Legislative Status and Path Forward
It is important to note that the legislative process is not yet complete. Sustained advocacy by the DoW played a significant role in advancing the bill out of the Senate, but it must still be considered by the House, which is currently in recess through March 16. The House and Senate must pass identical legislation before a bill can be presented to the President for signature and enactment into law. As a result, any changes made by the House would require the bill’s return to the Senate for further passage — steps that would almost certainly result in additional delay. Another complicating factor: last Sunday, President Trump announced in a Truth Social post that he would not sign any new legislation until the SAVE America Act is passed.
Takeaways
Applicants don’t need to wait for final reauthorization to begin preparing. Based on the direction of the legislation, there are several practical steps companies can take now to position themselves for the next SBIR/STTR cycle:
The reauthorization bill is another indication of the Government’s continued interest in promoting commercial technologies. Applicants interested in a Strategic Breakthrough Award should prepare now to demonstrate the commercial readiness and market potential of their technology. In particular, applicants should be able to point to identified customers, clearly articulated needs, comparative advantages over existing solutions, and realistic pathways to deployment or acquisition — factors that will support both the “effective solution” requirement and agency selection criteria emphasizing transition impact.

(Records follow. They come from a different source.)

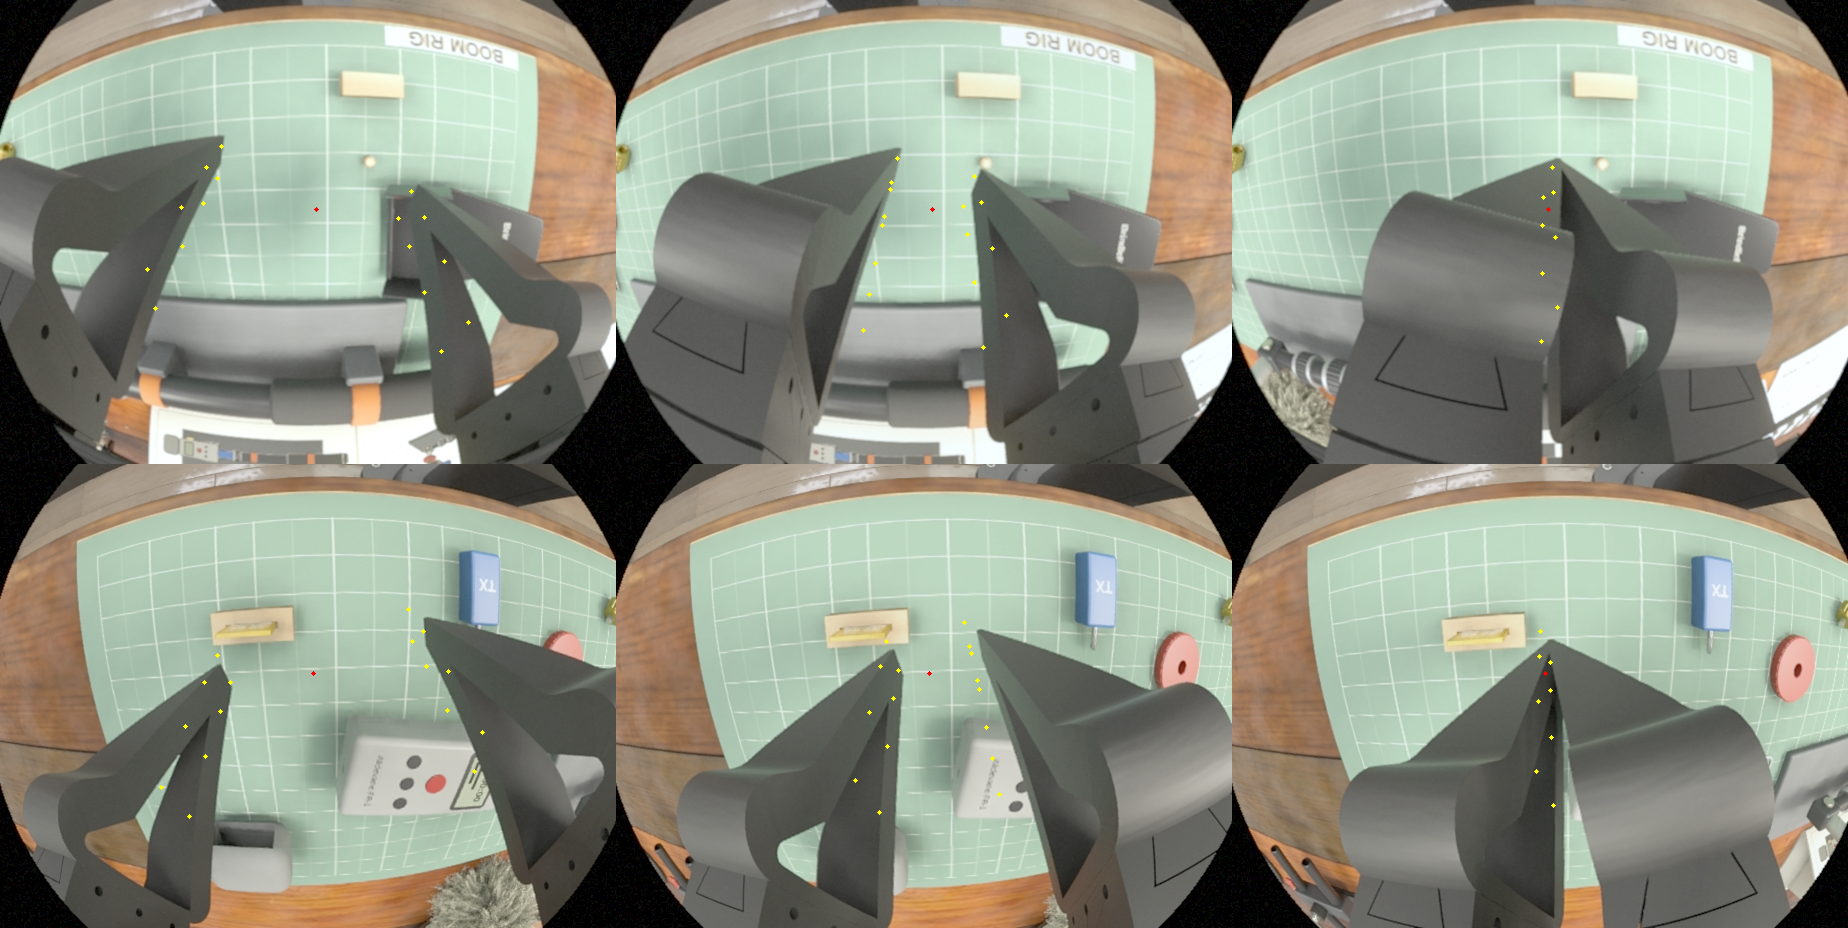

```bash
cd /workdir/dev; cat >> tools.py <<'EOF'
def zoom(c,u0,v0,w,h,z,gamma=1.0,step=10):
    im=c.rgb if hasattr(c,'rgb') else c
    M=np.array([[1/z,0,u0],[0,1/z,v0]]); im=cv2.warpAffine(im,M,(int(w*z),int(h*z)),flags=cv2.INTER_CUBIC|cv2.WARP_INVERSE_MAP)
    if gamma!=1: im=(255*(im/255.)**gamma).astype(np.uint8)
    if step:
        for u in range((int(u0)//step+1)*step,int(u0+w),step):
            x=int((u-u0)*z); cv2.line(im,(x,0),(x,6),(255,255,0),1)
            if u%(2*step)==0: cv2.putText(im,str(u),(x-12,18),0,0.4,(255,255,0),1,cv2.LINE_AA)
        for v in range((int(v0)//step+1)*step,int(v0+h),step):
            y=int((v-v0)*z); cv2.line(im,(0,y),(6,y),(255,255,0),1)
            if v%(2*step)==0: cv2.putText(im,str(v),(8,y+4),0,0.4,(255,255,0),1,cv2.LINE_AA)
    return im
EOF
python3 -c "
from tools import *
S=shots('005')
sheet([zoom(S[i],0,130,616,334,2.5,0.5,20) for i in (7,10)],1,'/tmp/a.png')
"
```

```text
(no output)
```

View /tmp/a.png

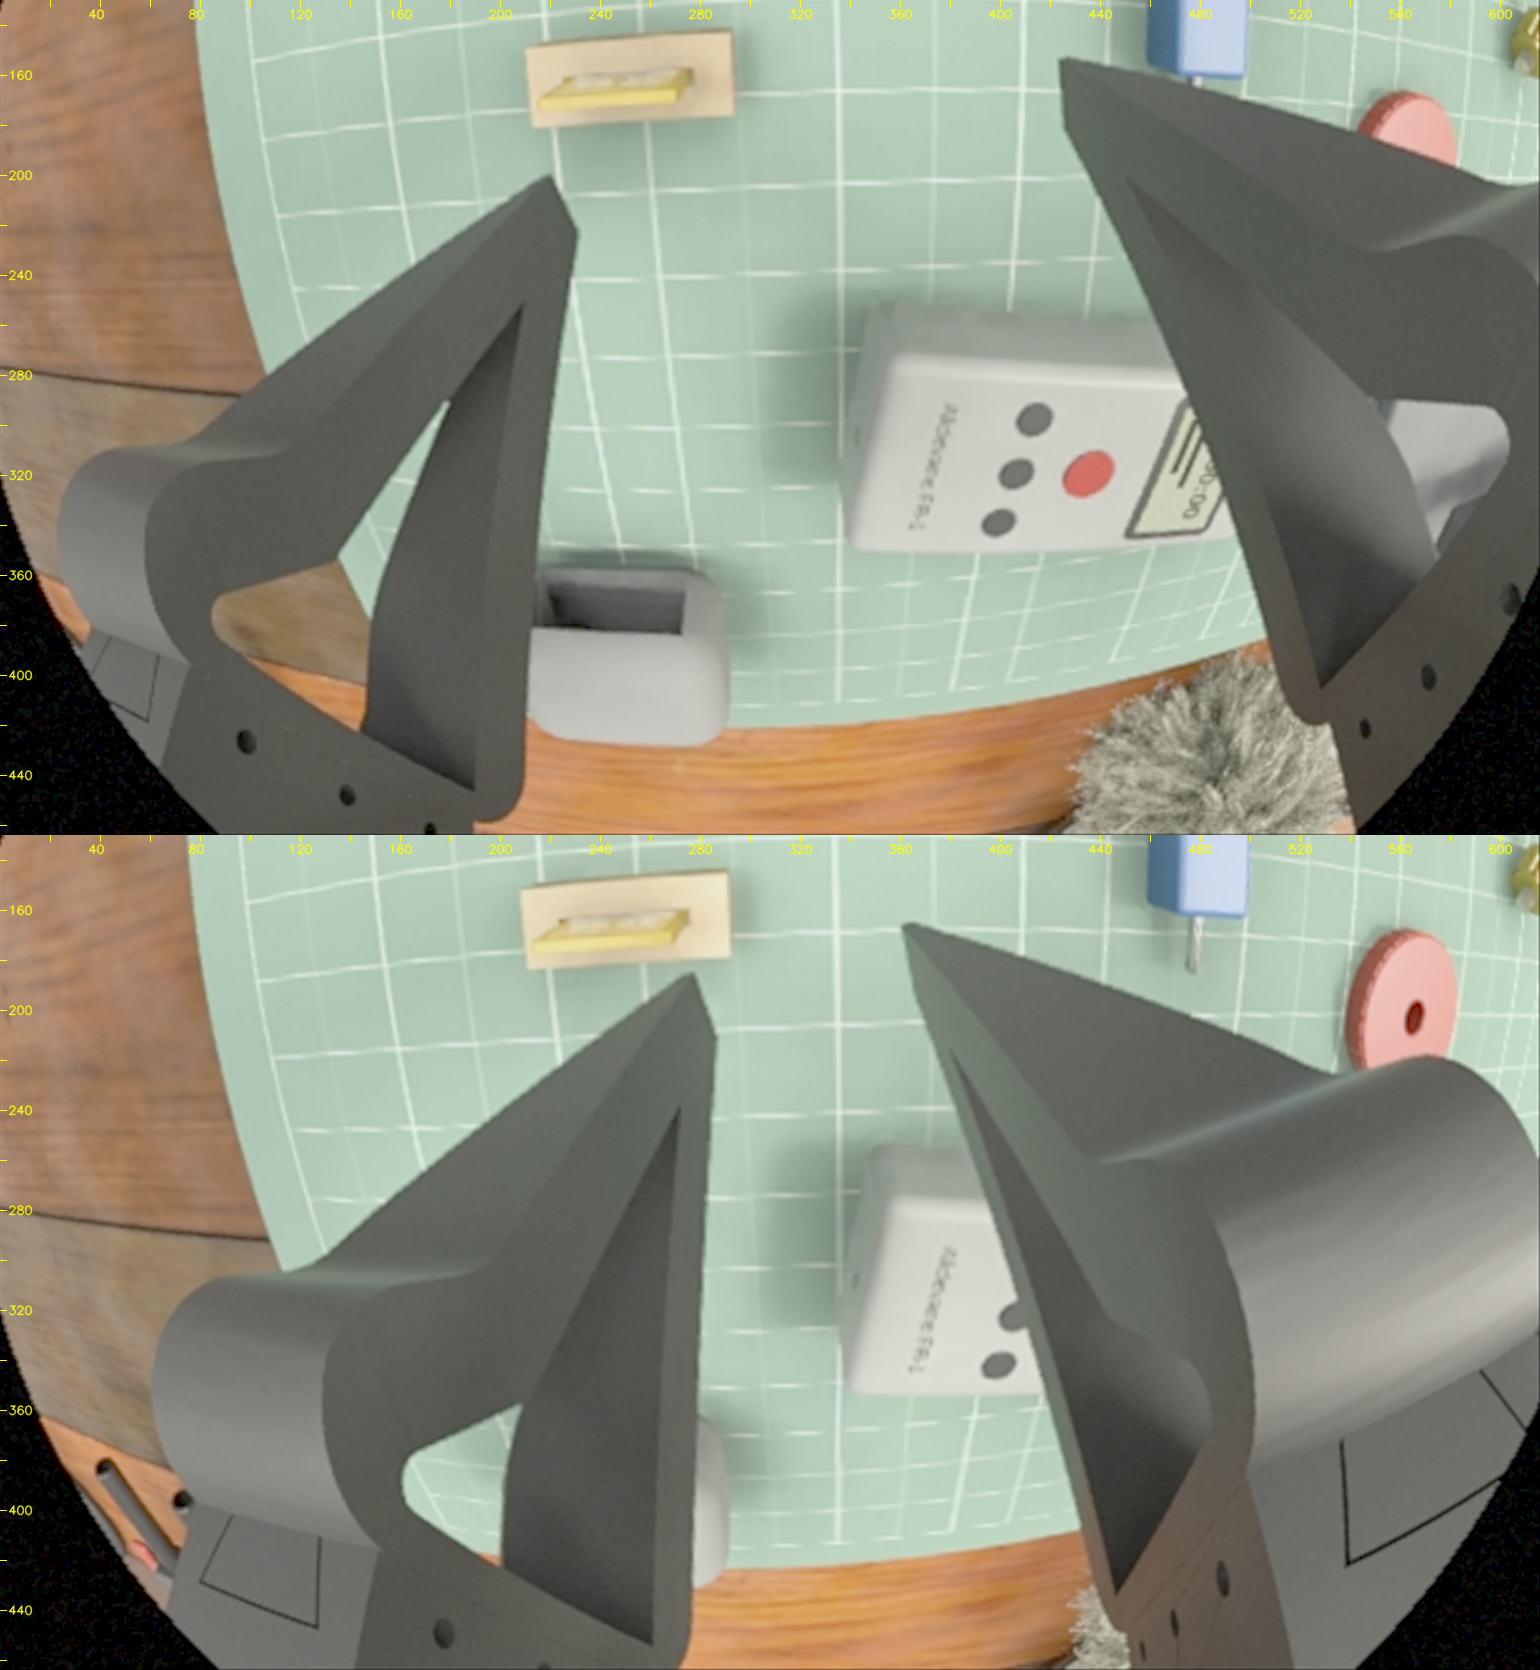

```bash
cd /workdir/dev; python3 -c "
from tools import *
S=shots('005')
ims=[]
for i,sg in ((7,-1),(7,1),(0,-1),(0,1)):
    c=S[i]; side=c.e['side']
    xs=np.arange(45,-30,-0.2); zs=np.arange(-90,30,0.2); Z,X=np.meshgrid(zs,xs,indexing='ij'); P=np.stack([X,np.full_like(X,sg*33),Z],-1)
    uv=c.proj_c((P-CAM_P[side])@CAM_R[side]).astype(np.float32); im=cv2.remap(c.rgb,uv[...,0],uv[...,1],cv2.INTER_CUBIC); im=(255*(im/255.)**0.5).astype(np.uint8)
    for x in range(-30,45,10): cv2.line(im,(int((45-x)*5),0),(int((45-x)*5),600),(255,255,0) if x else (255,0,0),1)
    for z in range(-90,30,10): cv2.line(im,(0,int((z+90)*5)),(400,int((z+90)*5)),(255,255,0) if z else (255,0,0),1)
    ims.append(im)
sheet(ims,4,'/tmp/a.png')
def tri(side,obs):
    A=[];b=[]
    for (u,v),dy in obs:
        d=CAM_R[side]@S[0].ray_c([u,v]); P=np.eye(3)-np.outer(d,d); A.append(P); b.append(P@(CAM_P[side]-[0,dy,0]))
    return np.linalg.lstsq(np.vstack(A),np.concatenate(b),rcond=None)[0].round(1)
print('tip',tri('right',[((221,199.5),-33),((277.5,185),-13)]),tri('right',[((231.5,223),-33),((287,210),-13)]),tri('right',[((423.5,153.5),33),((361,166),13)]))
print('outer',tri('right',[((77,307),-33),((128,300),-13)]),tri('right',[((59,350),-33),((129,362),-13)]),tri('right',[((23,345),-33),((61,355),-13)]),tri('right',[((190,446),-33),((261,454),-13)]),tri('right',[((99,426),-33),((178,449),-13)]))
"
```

Second, applicants should begin planning for the 100% matching‑funds requirement, particularly given the emphasis on new capital obtained as a result of a Strategic Breakthrough Award. Early engagement with private investors, non‑SBIR government programs, and even DoW program offices will be critical to meeting this threshold without delaying award execution.
Third, companies should candidly assess technology readiness and execution feasibility to ensure that any remaining work can realistically be completed within the 48‑month performance period for a Strategic Breakthrough Award. This is especially important for DoW‑focused applicants facing readiness and acquisition‑pathway requirements.
The reauthorization bill also shows Congress’s interest in creating new vetting structures around SBIR/STTR awards to address national security and supply chain concerns. When coupled with shorter award timelines, these requirements mean applicants should proactively review ownership, affiliations, IP, and cybersecurity practices, and ensure internal and partner arrangements are largely in place as soon as possible. For STTR applicants in particular, this diligence should extend to research institution partners.
Companies that align early around transition readiness, capital strategy, and security diligence will be best positioned to compete under the reauthorized SBIR/STTR framework.